2- Violação ao princípio de juiz natural: Em suas contrarrazões, que levam a assinatura do procurador-geral de Justiça, Sérgio Jucá, e dos promotores de Justiça Jamyl Gonçalves Barbosa, Norma Sueli Medeiros e George Sarmento, o MP também rechaça a tese de nulidade da sentença porque proferida por uma comissão de juízes o que, no entender dos réus, se configuraria como inconstitucional por violação ao princípio do juiz natural. Neste aspecto, lembra o Ministério Público que a citada comissão foi instituída pela presidência do Tribunal de Justiça em atendimento a resolução do Conselho Nacional de Justiça para dar celeridade aos processos de improbidade administrativa dentro do programa Justiça Plena, tendo a mesma atuado de forma a auxiliar o juiz natural.

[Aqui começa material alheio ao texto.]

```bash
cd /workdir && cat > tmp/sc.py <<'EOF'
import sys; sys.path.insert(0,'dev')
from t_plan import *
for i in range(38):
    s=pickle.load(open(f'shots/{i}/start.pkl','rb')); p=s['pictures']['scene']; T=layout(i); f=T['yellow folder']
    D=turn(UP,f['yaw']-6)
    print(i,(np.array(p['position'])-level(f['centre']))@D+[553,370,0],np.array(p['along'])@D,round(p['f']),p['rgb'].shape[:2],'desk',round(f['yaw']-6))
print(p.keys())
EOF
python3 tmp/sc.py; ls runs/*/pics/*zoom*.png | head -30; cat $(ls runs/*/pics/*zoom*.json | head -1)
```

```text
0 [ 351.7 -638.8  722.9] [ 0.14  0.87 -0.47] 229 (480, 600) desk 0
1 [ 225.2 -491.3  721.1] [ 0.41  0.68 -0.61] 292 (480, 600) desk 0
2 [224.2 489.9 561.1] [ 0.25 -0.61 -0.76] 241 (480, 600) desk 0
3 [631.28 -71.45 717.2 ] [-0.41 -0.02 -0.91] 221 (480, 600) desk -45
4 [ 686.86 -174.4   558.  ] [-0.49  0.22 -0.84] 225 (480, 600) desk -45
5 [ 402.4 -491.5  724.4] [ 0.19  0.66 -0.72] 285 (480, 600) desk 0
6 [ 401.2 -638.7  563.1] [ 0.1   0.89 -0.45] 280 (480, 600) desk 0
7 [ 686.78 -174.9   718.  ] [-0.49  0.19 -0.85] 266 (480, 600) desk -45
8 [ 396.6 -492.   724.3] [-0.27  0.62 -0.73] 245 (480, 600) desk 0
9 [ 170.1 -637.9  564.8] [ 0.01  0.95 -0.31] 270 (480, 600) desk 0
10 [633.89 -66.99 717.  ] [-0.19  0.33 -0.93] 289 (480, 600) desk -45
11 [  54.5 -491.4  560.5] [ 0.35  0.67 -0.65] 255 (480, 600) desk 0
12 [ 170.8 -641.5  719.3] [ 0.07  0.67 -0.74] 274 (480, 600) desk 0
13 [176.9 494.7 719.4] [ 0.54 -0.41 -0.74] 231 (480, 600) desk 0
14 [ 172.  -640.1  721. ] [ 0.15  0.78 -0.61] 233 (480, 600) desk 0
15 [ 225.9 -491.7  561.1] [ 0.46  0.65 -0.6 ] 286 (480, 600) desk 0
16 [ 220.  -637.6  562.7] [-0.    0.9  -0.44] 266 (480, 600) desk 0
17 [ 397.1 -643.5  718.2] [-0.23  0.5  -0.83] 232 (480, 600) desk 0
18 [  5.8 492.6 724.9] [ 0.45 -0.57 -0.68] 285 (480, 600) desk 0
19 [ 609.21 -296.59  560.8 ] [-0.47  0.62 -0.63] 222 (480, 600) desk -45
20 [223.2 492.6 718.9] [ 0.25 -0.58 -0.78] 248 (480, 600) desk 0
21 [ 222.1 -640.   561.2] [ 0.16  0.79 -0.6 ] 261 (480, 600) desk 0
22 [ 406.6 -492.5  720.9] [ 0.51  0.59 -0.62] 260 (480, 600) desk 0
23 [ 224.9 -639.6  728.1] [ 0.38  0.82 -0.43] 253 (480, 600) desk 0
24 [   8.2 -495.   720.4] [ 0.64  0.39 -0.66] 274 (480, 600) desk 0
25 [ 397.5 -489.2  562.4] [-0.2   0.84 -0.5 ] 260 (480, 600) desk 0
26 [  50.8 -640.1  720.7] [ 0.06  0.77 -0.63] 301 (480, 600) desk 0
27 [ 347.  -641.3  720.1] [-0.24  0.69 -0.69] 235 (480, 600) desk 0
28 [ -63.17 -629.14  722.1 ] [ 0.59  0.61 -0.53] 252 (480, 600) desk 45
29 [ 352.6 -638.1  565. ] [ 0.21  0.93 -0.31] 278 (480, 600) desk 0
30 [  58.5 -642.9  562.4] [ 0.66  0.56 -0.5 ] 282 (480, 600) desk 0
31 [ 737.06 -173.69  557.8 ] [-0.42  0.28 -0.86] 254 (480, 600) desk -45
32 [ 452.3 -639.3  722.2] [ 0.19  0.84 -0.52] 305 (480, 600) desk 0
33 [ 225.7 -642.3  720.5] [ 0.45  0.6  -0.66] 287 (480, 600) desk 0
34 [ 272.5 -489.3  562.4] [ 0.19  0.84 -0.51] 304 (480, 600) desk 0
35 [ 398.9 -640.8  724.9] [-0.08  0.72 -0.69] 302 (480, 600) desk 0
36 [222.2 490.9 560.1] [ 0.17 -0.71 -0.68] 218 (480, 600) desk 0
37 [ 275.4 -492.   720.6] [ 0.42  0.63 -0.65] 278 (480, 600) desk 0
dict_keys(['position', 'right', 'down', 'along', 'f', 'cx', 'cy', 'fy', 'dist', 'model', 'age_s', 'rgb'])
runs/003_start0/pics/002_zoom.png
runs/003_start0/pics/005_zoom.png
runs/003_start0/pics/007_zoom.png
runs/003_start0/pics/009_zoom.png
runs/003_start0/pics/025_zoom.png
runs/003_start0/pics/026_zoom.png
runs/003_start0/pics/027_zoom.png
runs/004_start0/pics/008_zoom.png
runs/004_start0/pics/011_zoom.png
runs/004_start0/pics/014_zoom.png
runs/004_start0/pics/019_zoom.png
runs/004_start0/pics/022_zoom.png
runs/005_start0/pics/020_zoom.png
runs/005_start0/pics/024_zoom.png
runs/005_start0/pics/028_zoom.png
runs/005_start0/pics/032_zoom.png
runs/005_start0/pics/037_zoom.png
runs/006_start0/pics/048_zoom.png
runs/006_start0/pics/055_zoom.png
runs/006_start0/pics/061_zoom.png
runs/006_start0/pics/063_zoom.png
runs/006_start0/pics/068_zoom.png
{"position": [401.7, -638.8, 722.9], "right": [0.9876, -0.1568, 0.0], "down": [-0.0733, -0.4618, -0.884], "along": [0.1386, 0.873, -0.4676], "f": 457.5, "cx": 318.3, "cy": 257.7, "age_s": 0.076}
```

3- Tipo de ação: Para os réus, não caberia a propositura de Ação Civil Pública e sim de Ação Popular, mas o Ministério Público evoca novamente a Constituição Federal que, em seu artigo 129, inciso III, estabelece como uma de suas funções institucionais “promover inquérito civil e a ação civil pública, para a proteção do patrimônio público e social, do meio ambiente e de outros interesses difusos e coletivos”.

4- Desmembramento da ação: Os condenados se insurgem contra o desmembramento da ação, já que outros envolvidos no mesmo esquema desmantelado pela Operação Taturana foram denunciados e são réus em outras ações junto à Fazenda Públ8ica Estadual. Neste aspecto, o MP destaca que não existe na LAI qualquer artigo a exigir o litisconsórcio, tendo em vista que “cada réu tem uma r4elação jurídica diferente com a própria Administraçã9o Pública, pois cada um tem suas específicas e diferentes participações no ilícito, logo têm penalidades e rumos diferenciados na lide”.

5-Constitucionalidade da Lei de Improbidade Administrativa (LIA): Já existe entendimento pacificado pelo STF quanto à constitucionalidade da Lei 8429/92 quando do julgamento da ADIn (Ação Direta de Inconstitucionalidade) 2181.

6- Verba de gabinete: Insistem os réus em que poderiam fazer uso da verba de gabinete para pagamento dos empréstimos pessoais, ocorre que, destaca o MP, a verba se destinava ao ressarcimento de despesas com o gabinete de deputado estadual e outras que garantissem sua presença em plenário nas sessões ordinárias e extraordinárias. Neste caso, elas foi utilizada como se integrasse o subsídio dos parlamentares – à época fixado em R$ 7 mil – aumentando assim sua renda para fins de limite para obtenção do empréstimo pessoal. E mais: disciplinada à época dos fatos pela Resolução 392/95 da ALE, a concessão da verba de gabinete prescindia da apresentação de prestação de contas do mês anterior, mas nenhum dos parlamentares a apresentou sequer como argumento em sua defesa, ou seja, a verba era usada de forma indiscriminada.